Confidence scores are not enough. The models were consistently confident, including when they contradicted one another and when one contradicted itself. Confidence here does not measure correctness. It mostly measures rhetorical commitment.

Bigger is not the same as better. The larger models did not converge on a more reliable answer. In both the Llama and Qwen families, scaling up mostly made the models more permissive. That may or may not be desirable, but it should not be confused with improved judgement.

Specialisation mattered more than scale. SaulLM was not the largest model in the experiment, but it produced the most plausible pattern of decisions. That suggests that for domain-specific classification, training data and task fit may matter more than sheer parameter count.

Limits of the experiment

A few caveats are worth making explicit.

This was a small exploratory test, not a benchmark. The sample size is tiny: four documents, six models, one prompt family. The prompt itself likely biased at least one document category. And the repeated-run instability was observed most clearly on one model and one document, not exhaustively measured across the entire matrix.

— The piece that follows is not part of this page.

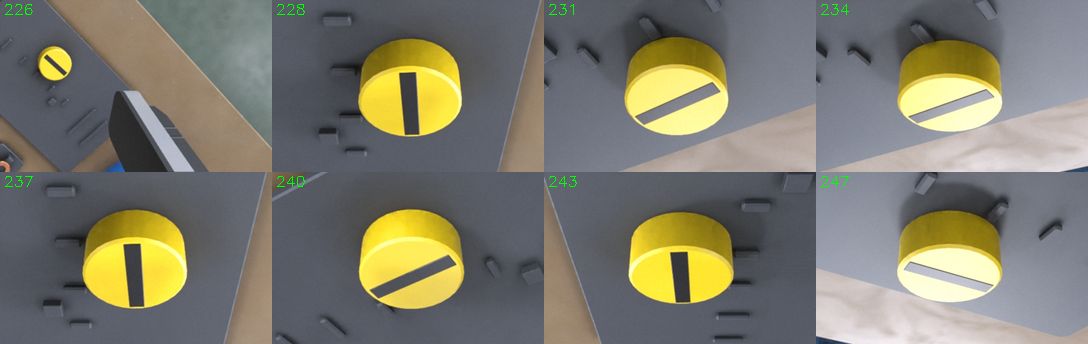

So the claim here is not that larger models are “worse,” nor that SaulLM is “right.” The claim is narrower and more useful: on ambiguous classification tasks, scale did not reliably buy stability, and domain specialisation looked more promising than raw size.

So What?

This experiment was never about finding the “right” answer. The GPL v3 is genuinely ambiguous. Reasonable lawyers disagree about whether open-source licenses are contracts (or so the author is told, being neither a lawyer nor anything remotely adjacent to one). Reasonable models do the same.

This is not really a story about contracts. It is a story about classification gates.

In production pipelines, those gates are often treated as simple. They are not simple. On easy documents, many models will look competent. On ambiguous ones, the disagreement is the signal.

That leads to a fairly unglamorous conclusion. A robust system probably needs some combination of:

• multiple models
• a disagreement or escalation path
• and a human in the loop for the cases that sit near the boundary

That is not a failure of the model. It is a recognition that the category itself is fuzzy.

When they disagree, that is not a failure. That is information. The mistake is building a system that pretends ambiguity doesn’t exist.